There were several times I slept on it when there weren't enough mattresses for bodies when my family visited. My mom napped on it and was adamant about sitting on it as often as she could, even when she needed help to stand from it. It was the first sofa she and my dad purchased for their home and the setting for a few family pictures when I was growing up. We opened family Christmas presents around this sofa. She entertained conversations from this sofa during many afternoon teas she hosted. I can imagine the number of times it kept my mom comfortable through her sadness after my dad died. With the hope her family would visit, this couch kept her company until we did. Then the loneliness I know my mom felt after we left. It sank right into this sofa's cushion.
I began to notice something as my mom's mobility declined, and she sat in it less and less. The couch bothered others more than my mom, and people would offer their free opinions when their opinions weren't summoned. I would watch and listen. It became comical to me when I would see one of my family members or a friend or neighbor of hers speaking of this infamous sofa. They would try to talk her into getting rid of it and donating it to a charity center. Each time there was a conversation about it, my mom wouldn't bend. The sofa wasn't going anywhere but where it was. Even when she couldn't sit in it anymore, it stayed at her side. I supported my mom because I knew she was attached to it for reasons no one could understand but her. I would think about all the reasons this piece of furniture was essential to her, see its sturdy bones and potential stories, and wonder why the fuss. It became a conversation piece, and I saw the opportunity for it to be peace for conversation.
Eyeing the beauty in this velveteen sofa, I decided to save it even if it found a home in my backyard since no one wanted it. An overpriced replica of it can be found in many of today's furniture retailers. When I brought it home, I showed a picture of it to my co-workers at the time, and many loved it and confirmed I made the right decision to save it. But I did restore it to give it new life and energy. I decided olive green looks best on edible olives. So I picked out a brighter fabric not related to food and purchased longer sofa legs to give it a new height. I placed it in a room that has transformed into a peaceful space for my family, especially during the pandemic.
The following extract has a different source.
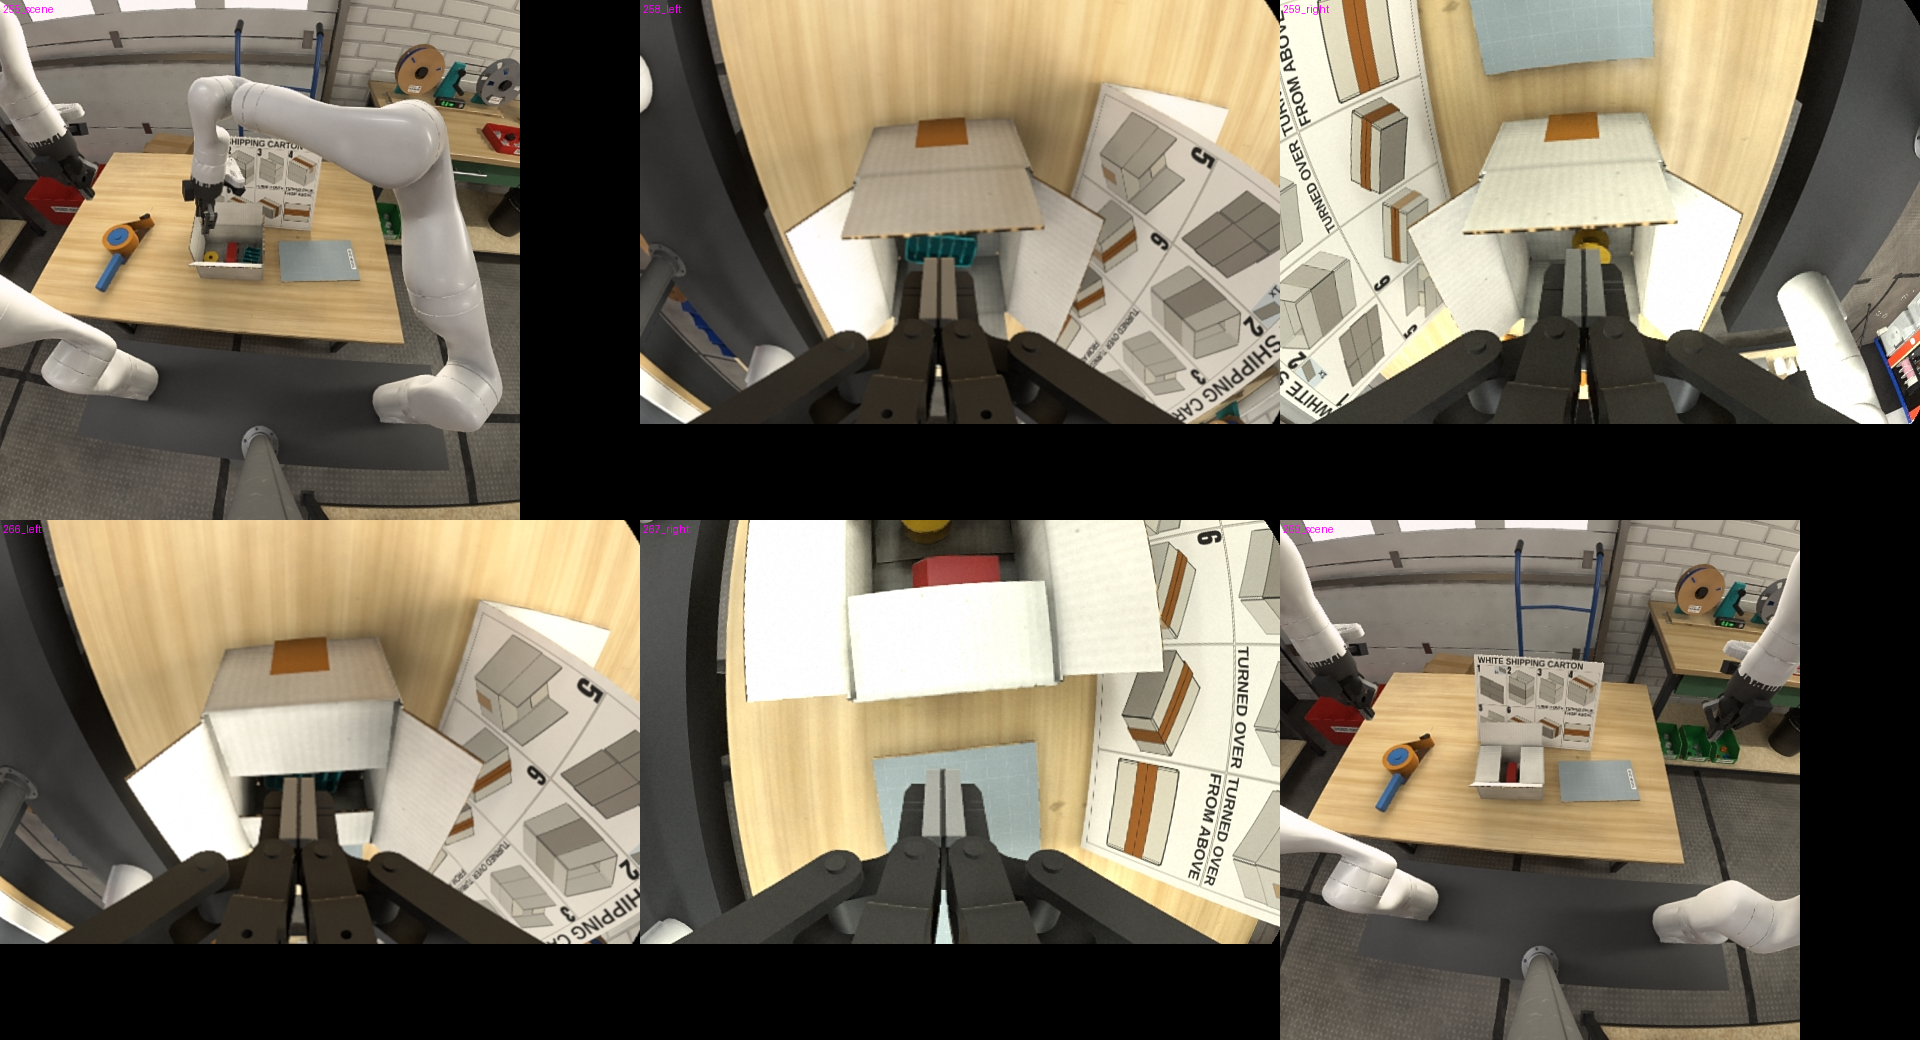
It is a soothing seat in what has become a home sanctuary. It is a go-to place for reading, writing, naps, and relaxation. It rests next to my Dia de los Muertos ofrenda, which changes into a meditative altar through the rest of the year. This sofa invites quiet contemplation with a higher power than any loud voice here on earth. The fabric welcomes me with a soft embrace every time I sit on it, just like it did my mother. The stories lived and shared upon its cushion are remembered and continue.
Our Lady of the Sofa offers me a peaceful pew and a home. Having been in a church building only three short times this past year, I virtually partake in mass and search for the communion of community in a new way from this seat. I am so glad to have her and share her with you. My mom would be delighted too. In fact, she is probably saying, there's my favorite olive. O Live Her!